El diablo, en este sentido, no es un agente concreto (nótese al respecto la utilización de sombras, sonidos y palabras que denotan su presencia, pero siempre fuera de campo) sino una propia manifestación de los miedos humanos. Esta posibilidad del mal incrustado en lo cotidiano, pese a que retoma cierta tradición genérica como la de Tourneur, agrega una dosis más de incertidumbre y entonces ningún espectador está seguro de nada.

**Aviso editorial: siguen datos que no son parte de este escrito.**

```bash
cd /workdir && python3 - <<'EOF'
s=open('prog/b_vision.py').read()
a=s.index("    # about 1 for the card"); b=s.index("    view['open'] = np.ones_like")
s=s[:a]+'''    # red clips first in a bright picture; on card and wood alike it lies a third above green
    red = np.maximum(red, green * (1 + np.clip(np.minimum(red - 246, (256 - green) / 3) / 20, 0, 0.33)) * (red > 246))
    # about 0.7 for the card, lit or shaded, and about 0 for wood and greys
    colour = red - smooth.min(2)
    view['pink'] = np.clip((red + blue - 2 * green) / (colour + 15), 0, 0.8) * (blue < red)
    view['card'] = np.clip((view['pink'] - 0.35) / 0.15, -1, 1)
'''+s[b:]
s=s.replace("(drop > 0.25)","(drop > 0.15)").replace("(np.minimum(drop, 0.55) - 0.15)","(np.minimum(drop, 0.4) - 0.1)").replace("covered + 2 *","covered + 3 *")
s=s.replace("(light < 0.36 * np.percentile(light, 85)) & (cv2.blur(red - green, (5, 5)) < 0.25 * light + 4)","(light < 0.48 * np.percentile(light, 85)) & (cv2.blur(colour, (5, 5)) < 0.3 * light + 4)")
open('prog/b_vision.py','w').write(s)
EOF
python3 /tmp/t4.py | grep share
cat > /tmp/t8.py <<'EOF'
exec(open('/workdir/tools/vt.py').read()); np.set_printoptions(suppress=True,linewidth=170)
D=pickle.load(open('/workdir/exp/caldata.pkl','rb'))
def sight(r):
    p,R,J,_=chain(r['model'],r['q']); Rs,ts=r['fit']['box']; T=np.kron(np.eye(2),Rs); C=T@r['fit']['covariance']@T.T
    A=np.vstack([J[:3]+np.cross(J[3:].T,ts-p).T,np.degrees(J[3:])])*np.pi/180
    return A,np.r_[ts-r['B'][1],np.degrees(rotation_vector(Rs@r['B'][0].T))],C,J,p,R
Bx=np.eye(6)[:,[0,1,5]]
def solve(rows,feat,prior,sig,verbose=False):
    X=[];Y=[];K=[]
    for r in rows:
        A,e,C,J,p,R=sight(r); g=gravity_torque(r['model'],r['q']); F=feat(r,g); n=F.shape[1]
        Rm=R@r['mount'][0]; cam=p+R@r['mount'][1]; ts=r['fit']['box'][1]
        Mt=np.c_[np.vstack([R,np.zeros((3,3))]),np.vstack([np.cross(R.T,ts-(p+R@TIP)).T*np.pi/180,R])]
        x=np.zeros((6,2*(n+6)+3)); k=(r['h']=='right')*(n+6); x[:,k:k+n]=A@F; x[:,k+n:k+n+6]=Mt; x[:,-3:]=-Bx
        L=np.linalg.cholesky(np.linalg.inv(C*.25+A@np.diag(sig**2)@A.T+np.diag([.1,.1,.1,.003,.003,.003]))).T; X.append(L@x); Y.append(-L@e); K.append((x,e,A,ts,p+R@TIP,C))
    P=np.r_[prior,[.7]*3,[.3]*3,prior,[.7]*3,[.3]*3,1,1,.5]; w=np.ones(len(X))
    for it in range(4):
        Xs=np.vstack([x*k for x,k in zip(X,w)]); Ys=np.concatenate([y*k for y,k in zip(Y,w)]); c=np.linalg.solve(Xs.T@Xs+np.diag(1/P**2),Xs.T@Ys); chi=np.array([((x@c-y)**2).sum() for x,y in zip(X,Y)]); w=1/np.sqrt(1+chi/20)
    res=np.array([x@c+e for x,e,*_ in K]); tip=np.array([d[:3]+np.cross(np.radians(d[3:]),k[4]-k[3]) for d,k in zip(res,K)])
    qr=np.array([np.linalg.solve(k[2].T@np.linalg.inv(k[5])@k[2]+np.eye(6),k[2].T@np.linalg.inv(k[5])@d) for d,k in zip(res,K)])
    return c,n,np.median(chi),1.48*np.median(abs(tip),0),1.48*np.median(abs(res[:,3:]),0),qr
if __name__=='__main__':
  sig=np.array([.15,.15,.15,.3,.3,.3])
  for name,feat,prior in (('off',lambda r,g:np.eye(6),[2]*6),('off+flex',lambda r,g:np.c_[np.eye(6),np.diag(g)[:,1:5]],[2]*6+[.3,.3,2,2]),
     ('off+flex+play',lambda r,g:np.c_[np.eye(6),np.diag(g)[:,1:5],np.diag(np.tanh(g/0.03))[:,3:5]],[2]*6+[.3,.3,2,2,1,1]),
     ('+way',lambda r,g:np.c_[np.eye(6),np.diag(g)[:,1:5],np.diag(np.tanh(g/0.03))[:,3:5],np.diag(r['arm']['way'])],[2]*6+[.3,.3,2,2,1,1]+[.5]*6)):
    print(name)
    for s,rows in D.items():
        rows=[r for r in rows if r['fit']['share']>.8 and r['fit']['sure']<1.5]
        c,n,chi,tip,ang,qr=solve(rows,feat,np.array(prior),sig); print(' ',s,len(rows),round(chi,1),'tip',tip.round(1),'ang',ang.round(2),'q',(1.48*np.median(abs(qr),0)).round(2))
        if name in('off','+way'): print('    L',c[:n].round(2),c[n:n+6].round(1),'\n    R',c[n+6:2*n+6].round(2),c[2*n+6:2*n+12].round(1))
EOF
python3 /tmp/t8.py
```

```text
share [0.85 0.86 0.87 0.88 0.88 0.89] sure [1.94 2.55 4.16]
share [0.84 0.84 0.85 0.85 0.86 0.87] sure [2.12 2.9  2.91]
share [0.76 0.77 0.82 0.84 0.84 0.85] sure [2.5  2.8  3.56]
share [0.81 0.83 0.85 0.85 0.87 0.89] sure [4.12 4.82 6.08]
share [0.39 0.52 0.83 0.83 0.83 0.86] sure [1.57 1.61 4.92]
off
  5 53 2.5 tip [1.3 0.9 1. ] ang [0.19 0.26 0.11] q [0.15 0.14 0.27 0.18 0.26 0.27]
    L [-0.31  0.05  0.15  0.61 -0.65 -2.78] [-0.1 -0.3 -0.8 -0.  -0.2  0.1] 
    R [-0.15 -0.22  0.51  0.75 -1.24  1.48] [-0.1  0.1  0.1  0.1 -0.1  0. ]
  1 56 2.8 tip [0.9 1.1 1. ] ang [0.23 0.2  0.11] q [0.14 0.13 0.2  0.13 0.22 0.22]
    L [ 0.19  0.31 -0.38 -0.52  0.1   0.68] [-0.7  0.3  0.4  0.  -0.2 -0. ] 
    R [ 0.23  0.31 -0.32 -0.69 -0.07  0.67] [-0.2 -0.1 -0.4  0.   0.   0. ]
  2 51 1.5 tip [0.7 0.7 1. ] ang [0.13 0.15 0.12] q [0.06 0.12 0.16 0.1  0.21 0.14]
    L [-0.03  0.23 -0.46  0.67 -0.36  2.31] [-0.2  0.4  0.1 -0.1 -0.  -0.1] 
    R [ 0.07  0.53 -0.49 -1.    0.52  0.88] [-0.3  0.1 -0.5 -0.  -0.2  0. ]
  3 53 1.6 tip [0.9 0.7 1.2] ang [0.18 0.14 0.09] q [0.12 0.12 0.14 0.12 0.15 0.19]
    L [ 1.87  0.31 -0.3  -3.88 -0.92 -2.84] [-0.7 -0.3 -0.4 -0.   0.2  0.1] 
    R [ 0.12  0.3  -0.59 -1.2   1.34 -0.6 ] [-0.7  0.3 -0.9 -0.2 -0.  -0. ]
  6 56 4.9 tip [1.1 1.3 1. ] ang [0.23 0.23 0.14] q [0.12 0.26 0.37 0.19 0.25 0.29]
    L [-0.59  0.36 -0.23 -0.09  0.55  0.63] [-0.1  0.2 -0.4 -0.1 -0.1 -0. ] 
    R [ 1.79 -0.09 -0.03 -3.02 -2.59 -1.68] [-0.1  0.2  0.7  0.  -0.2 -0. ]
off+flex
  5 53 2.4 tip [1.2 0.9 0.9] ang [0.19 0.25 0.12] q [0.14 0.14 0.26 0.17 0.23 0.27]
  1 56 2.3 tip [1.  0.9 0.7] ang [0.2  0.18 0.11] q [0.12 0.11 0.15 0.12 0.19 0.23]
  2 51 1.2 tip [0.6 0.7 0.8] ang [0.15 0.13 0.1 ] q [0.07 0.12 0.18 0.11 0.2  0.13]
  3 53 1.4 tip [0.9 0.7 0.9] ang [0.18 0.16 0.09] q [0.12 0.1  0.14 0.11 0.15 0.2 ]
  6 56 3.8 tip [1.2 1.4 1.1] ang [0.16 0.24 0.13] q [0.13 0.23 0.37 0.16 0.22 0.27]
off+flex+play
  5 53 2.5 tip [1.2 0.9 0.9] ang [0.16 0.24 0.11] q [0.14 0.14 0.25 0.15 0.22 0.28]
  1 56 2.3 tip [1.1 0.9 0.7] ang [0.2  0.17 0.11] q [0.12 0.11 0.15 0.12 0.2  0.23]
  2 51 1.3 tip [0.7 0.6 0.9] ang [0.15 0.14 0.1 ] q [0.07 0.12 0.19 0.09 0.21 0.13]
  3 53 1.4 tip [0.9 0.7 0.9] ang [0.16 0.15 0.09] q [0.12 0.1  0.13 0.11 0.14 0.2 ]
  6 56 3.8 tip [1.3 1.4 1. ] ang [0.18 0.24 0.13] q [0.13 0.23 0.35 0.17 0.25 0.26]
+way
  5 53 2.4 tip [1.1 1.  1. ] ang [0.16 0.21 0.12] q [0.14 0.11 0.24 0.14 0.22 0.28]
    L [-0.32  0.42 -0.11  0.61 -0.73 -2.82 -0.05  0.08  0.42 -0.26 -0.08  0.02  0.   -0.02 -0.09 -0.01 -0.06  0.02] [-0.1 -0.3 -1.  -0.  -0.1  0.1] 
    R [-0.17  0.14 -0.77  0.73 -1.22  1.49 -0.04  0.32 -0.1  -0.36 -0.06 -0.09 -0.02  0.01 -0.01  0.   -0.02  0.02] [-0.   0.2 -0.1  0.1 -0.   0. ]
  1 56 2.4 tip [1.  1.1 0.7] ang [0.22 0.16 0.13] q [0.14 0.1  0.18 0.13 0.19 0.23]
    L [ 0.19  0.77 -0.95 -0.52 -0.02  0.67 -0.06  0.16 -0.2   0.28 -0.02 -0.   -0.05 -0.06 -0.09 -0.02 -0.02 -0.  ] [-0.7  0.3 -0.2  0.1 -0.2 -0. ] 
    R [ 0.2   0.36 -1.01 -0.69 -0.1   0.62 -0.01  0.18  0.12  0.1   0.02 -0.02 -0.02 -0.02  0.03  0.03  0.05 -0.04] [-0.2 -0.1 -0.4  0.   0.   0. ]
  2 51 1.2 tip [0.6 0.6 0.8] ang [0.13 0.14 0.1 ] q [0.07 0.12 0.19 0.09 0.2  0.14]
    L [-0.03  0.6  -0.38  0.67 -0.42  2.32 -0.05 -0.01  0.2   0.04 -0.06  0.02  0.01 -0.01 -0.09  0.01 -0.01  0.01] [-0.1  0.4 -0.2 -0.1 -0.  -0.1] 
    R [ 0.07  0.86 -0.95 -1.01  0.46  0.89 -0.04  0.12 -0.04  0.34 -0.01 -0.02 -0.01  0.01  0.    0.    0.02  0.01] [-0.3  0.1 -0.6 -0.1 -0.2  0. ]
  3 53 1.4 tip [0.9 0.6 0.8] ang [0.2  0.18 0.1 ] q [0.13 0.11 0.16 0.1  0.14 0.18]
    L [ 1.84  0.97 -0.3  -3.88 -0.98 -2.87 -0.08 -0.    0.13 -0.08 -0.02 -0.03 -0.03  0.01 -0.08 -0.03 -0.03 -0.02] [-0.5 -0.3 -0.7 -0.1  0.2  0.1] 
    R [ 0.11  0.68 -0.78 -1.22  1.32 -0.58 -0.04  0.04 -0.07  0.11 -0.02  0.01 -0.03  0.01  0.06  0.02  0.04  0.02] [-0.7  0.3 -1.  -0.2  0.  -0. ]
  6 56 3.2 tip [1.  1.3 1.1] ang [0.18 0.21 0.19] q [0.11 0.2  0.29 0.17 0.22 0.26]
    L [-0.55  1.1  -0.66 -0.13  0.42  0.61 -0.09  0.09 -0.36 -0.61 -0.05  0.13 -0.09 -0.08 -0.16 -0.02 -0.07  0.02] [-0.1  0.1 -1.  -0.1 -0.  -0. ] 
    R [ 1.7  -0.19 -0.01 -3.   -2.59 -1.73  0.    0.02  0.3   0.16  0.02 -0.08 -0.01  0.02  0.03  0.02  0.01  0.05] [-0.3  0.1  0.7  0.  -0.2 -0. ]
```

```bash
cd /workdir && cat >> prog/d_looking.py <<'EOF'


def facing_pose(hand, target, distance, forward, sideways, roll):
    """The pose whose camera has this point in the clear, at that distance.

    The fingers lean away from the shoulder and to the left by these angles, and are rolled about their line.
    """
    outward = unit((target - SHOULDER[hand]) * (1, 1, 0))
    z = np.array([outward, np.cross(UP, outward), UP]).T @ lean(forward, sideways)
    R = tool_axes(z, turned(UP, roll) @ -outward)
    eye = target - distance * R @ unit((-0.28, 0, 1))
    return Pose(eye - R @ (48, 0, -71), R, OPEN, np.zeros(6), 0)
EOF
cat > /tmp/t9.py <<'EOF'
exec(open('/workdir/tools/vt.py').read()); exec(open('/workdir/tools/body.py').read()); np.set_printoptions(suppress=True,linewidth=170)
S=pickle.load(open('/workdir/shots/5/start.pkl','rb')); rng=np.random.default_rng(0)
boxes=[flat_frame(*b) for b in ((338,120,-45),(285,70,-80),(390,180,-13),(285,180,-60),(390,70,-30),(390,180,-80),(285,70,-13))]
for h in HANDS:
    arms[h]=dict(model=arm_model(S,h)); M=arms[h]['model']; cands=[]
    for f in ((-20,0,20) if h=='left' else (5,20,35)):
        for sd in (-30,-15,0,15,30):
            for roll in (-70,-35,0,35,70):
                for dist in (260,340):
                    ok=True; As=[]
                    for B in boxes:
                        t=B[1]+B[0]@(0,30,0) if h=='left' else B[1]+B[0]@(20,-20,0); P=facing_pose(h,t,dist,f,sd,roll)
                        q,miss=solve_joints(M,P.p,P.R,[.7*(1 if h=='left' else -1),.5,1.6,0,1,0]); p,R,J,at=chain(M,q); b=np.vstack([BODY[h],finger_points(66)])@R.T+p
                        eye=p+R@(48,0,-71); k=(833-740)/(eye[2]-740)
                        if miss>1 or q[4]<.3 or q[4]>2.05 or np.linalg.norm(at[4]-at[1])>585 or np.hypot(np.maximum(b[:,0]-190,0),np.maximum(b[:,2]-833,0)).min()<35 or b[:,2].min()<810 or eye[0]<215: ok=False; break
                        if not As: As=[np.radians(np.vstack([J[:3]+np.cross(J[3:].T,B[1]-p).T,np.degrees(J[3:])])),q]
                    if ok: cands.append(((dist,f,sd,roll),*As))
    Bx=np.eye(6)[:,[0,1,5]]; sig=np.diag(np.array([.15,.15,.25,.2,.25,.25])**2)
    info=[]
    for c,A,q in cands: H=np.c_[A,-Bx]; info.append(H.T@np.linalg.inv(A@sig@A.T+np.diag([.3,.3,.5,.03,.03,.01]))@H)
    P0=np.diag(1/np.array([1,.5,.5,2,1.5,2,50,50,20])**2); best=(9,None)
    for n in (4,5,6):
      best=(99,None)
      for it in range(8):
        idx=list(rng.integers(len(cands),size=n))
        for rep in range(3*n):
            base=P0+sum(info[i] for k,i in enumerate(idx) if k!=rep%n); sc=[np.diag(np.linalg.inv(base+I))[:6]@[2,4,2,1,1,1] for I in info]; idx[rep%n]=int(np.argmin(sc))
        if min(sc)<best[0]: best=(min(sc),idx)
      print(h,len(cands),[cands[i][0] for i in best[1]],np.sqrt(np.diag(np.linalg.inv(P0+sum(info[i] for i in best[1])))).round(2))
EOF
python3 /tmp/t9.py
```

El bebé de Rosemary es la carta de presentación de Polanski al infierno encantador de Hollywood, el comienzo de una maldición que se multiplicaría en forma de cajas chinas. En algún punto, y salvando las distancias, es su propio Citizen Kane, en el sentido en que aglutina todos los procedimientos aprendidos y se muestra como el joven prodigio capaz de sorprender a la industria. La película consta de una variedad de planos cuya dirección evade la mera galantería visual y apunta a una clara funcionalidad dramática. Están los master shots aprendidos en la Escuela de Lodz, planos secuencia de uno a dos minutos en mediano para seguir los desplazamientos de los personajes por el interior del departamento, los planos profundos donde se da paso a la ambigüedad provocada por las elipsis o el fuera de campo (recordar el momento donde el humo de un cigarro se advierte desde lejos mientras Cassavetes y Blackmer dialogan; para muchos es el pasaje del joven marido a la secta) o los planos fijos que marcan intensidad dramática a fin de potenciar la identificación con el espectador (por ejemplo, la escena de la cabina cuando Rosemary intenta dar con el Dr. Hill). Pero fundamentalmente es un eterno testamento donde lo siniestro se hace presente para que una vez que entremos con la cámara al Dakota ya nada sea igual.